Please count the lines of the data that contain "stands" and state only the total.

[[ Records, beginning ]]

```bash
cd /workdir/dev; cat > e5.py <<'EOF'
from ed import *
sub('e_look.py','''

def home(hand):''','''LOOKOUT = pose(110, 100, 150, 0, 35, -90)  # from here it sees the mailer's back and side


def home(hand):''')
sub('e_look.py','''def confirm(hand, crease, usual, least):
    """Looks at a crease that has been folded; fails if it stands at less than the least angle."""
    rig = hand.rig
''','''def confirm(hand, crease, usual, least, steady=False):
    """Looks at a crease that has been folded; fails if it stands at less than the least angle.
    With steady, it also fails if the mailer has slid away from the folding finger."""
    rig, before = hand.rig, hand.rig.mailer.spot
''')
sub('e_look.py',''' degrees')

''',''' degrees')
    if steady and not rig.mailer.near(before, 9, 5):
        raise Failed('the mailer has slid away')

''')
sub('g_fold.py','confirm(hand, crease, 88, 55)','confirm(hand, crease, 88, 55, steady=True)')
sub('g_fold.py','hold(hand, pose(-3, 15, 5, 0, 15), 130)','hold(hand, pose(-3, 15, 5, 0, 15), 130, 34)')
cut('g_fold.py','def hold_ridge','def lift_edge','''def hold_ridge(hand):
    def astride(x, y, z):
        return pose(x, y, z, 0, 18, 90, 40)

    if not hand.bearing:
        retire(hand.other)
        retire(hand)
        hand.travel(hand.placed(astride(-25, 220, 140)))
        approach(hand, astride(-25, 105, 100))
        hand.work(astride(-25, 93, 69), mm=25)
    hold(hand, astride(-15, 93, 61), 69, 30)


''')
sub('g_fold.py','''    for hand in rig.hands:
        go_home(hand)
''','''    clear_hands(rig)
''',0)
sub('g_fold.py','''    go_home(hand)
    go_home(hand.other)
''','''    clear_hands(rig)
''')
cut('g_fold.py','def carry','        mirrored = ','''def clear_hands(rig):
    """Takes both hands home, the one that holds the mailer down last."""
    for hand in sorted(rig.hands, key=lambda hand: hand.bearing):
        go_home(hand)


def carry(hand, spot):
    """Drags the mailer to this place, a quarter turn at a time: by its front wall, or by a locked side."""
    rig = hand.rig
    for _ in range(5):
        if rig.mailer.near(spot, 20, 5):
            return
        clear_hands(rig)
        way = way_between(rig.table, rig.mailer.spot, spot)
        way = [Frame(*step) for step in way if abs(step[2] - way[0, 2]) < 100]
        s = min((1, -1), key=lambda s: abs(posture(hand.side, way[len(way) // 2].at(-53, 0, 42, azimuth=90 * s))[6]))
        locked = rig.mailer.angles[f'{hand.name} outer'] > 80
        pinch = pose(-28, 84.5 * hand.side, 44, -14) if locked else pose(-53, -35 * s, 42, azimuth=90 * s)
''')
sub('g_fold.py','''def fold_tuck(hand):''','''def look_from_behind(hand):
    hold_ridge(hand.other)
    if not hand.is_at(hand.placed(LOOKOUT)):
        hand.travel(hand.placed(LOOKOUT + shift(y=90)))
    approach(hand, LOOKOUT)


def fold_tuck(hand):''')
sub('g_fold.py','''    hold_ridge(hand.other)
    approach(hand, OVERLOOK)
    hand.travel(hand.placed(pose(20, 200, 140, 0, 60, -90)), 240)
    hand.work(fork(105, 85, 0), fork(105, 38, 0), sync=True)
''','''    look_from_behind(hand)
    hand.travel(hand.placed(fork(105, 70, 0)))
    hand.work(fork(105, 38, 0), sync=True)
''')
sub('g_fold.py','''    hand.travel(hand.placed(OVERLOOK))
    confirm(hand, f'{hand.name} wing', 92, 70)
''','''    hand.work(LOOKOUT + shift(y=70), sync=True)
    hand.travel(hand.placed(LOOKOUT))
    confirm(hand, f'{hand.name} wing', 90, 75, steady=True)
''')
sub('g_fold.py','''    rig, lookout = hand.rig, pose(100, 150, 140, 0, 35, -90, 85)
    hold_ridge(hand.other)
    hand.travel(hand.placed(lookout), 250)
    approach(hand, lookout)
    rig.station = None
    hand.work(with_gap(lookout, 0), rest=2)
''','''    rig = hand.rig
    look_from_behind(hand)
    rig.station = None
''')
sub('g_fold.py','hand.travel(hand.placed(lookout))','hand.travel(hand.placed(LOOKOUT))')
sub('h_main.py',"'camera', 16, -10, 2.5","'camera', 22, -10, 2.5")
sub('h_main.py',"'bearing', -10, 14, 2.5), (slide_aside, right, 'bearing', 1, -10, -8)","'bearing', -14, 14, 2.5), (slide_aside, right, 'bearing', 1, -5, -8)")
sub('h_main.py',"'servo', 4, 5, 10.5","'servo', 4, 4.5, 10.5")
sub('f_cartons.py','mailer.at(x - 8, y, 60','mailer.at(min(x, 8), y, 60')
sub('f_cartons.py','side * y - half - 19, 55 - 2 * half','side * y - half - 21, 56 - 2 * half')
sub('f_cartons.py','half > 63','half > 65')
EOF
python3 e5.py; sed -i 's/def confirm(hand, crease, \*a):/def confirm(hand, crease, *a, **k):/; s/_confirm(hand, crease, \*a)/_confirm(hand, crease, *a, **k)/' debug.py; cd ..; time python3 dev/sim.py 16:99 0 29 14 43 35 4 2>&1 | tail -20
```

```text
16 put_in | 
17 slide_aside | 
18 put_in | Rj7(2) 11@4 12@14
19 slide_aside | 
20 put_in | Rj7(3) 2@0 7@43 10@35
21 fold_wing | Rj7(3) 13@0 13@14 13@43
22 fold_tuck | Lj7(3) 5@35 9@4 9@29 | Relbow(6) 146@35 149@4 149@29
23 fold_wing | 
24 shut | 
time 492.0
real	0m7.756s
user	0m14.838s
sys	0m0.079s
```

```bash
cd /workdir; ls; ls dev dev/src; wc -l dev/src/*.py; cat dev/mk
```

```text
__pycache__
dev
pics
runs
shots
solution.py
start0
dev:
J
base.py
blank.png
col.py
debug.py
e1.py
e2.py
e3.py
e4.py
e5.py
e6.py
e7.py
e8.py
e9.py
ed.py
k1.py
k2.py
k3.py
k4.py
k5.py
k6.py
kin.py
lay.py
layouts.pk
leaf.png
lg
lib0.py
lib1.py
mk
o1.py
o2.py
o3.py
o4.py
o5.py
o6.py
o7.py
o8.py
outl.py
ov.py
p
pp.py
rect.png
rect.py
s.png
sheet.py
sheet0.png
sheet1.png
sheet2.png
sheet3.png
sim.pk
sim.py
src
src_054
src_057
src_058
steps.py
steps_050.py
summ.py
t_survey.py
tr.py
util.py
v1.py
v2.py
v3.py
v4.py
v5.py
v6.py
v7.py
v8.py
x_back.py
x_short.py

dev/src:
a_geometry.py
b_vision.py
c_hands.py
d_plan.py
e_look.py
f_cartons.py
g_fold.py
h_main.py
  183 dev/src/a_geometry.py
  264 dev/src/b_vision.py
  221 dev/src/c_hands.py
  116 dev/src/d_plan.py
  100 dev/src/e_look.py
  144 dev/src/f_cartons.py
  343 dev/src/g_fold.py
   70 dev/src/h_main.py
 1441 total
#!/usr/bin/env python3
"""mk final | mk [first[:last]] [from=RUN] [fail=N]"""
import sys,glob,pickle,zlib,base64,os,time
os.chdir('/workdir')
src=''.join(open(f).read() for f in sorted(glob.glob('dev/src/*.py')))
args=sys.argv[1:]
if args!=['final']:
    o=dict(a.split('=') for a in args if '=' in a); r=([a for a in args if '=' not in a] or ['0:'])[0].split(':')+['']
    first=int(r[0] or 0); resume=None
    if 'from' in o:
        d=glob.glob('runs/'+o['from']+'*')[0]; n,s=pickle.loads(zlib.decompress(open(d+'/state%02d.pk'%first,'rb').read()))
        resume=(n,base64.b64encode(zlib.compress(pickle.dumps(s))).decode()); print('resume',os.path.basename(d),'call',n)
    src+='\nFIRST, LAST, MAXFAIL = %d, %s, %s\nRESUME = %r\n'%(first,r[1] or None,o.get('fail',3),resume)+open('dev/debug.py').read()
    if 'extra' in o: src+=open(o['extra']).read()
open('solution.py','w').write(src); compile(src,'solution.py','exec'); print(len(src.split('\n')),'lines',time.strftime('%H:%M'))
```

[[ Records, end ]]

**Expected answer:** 2